Jan 31 2020
At the University of California San Diego, nanoengineers have designed a less-cumbersome, computer-based technique to find out the crystal structures of several materials and molecules—including proteins, alloys, and pharmaceuticals.
Illustration of the inner workings of a convolutional neural network that computes the probability that the input diffraction pattern belongs to a given class (for example, Bravais lattice or space group). Image Credit: Vecchio lab/Science.
This method involves using a machine-learning algorithm, just as the one used in self-driving cars and facial recognition, to examine the electron diffraction patterns independently with an accuracy of about 95%.
The study was reported in the January 31st issue of Science.
The new method was devised by a research group led by Kenneth Vecchio, a nanoengineering professor at UC San Diego, together with his PhD student Kevin Kaufmann, who is the study lead author.

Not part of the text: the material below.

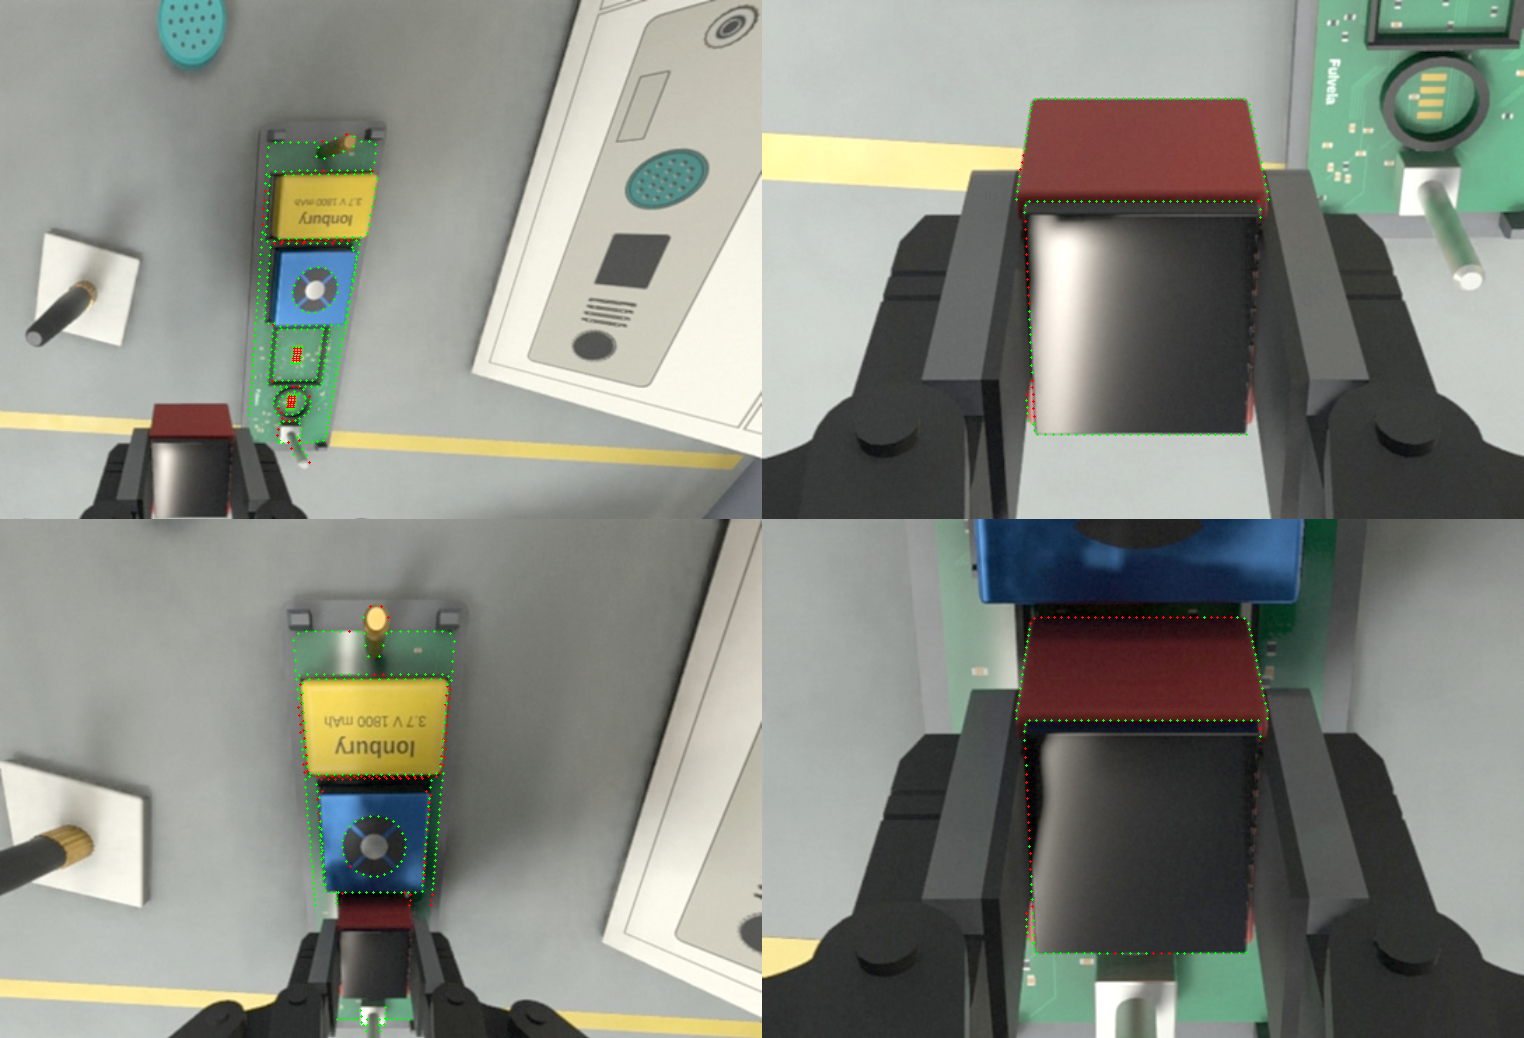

In this method, a scanning electron microscope (SEM) is used to obtain electron backscatter diffraction (EBSD) patterns. In contrast to other electron diffraction techniques, similar to those used in transmission electron microscopy (TEM), SEM-based EBSD can be carried out on large samples and examined at multiple length scales.
This offers local sub-micron details mapped to centimeter scales. For instance, an advanced EBSD system helps to determine crystal orientations, fine-scale grain structures, relative residual strain or stress, and other details in a single scan of the sample.
But the disadvantage of commercial EBSD systems is the lack of ability of the software to find out the atomic structure of the crystalline lattices found within the material under examination.
Therefore, a commercial software user must choose up to five crystal structures assumed to be in the sample, following which the software tries to identify possible matches with the diffraction pattern.
The complicated nature of the diffraction pattern often leads to the determination of false structure matches in the user-selected list by the software. Hence, the accuracy of lattice type determination by the current software is based on the operator’s experience and prior knowledge of the sample.
The technique developed by Vecchio’s research group performs all this independently. This is because the deep neural network independently examines every diffraction pattern to find the crystal lattice, out of all possible types of lattice structures, with a high accuracy of >95%.
According to the scientists, a broad range of research fields such as structural biology, pharmacology, and geology are likely to benefit from using similar automated algorithms to minimize the time needed to determine the crystal structure.